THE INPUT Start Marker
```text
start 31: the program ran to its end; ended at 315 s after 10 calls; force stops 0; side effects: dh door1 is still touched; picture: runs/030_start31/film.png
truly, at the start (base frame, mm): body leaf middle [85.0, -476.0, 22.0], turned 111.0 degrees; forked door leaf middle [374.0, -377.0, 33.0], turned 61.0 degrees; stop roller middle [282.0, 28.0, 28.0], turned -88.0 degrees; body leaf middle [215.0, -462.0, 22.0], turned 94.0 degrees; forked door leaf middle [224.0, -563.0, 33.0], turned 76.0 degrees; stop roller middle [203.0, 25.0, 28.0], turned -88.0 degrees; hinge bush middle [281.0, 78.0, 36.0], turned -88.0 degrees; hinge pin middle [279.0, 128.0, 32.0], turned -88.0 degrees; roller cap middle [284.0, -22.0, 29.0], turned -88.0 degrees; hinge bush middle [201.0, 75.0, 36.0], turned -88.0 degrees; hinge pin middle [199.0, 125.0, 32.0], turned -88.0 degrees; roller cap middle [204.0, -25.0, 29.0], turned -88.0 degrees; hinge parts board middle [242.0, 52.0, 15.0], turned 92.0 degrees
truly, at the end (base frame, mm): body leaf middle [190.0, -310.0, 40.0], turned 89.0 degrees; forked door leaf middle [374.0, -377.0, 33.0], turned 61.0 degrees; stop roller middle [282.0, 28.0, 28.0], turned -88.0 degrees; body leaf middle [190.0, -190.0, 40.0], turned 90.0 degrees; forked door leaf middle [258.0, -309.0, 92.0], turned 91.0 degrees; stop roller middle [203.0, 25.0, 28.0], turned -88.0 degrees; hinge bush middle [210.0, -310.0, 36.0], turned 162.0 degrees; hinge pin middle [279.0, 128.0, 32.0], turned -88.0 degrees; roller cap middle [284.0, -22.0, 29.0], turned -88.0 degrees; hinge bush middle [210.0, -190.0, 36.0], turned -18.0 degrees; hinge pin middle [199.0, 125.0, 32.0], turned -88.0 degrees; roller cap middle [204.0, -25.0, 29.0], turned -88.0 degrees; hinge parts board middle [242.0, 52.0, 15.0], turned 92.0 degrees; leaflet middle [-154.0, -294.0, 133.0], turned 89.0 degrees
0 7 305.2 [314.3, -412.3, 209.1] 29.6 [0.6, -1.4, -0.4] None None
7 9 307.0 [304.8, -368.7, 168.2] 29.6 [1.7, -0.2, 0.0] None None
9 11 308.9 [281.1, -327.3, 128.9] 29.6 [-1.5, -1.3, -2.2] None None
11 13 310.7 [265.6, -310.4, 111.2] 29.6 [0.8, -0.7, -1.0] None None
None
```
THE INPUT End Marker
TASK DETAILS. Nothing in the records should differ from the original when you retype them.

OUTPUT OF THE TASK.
```text
start 31: the program ran to its end; ended at 315 s after 10 calls; force stops 0; side effects: dh door1 is still touched; picture: runs/030_start31/film.png
truly, at the start (base frame, mm): body leaf middle [85.0, -476.0, 22.0], turned 111.0 degrees; forked door leaf middle [374.0, -377.0, 33.0], turned 61.0 degrees; stop roller middle [282.0, 28.0, 28.0], turned -88.0 degrees; body leaf middle [215.0, -462.0, 22.0], turned 94.0 degrees; forked door leaf middle [224.0, -563.0, 33.0], turned 76.0 degrees; stop roller middle [203.0, 25.0, 28.0], turned -88.0 degrees; hinge bush middle [281.0, 78.0, 36.0], turned -88.0 degrees; hinge pin middle [279.0, 128.0, 32.0], turned -88.0 degrees; roller cap middle [284.0, -22.0, 29.0], turned -88.0 degrees; hinge bush middle [201.0, 75.0, 36.0], turned -88.0 degrees; hinge pin middle [199.0, 125.0, 32.0], turned -88.0 degrees; roller cap middle [204.0, -25.0, 29.0], turned -88.0 degrees; hinge parts board middle [242.0, 52.0, 15.0], turned 92.0 degrees
truly, at the end (base frame, mm): body leaf middle [190.0, -310.0, 40.0], turned 89.0 degrees; forked door leaf middle [374.0, -377.0, 33.0], turned 61.0 degrees; stop roller middle [282.0, 28.0, 28.0], turned -88.0 degrees; body leaf middle [190.0, -190.0, 40.0], turned 90.0 degrees; forked door leaf middle [258.0, -309.0, 92.0], turned 91.0 degrees; stop roller middle [203.0, 25.0, 28.0], turned -88.0 degrees; hinge bush middle [210.0, -310.0, 36.0], turned 162.0 degrees; hinge pin middle [279.0, 128.0, 32.0], turned -88.0 degrees; roller cap middle [284.0, -22.0, 29.0], turned -88.0 degrees; hinge bush middle [210.0, -190.0, 36.0], turned -18.0 degrees; hinge pin middle [199.0, 125.0, 32.0], turned -88.0 degrees; roller cap middle [204.0, -25.0, 29.0], turned -88.0 degrees; hinge parts board middle [242.0, 52.0, 15.0], turned 92.0 degrees; leaflet middle [-154.0, -294.0, 133.0], turned 89.0 degrees
0 7 305.2 [314.3, -412.3, 209.1] 29.6 [0.6, -1.4, -0.4] None None
7 9 307.0 [304.8, -368.7, 168.2] 29.6 [1.7, -0.2, 0.0] None None
9 11 308.9 [281.1, -327.3, 128.9] 29.6 [-1.5, -1.3, -2.2] None None
11 13 310.7 [265.6, -310.4, 111.2] 29.6 [0.8, -0.7, -1.0] None None
None
```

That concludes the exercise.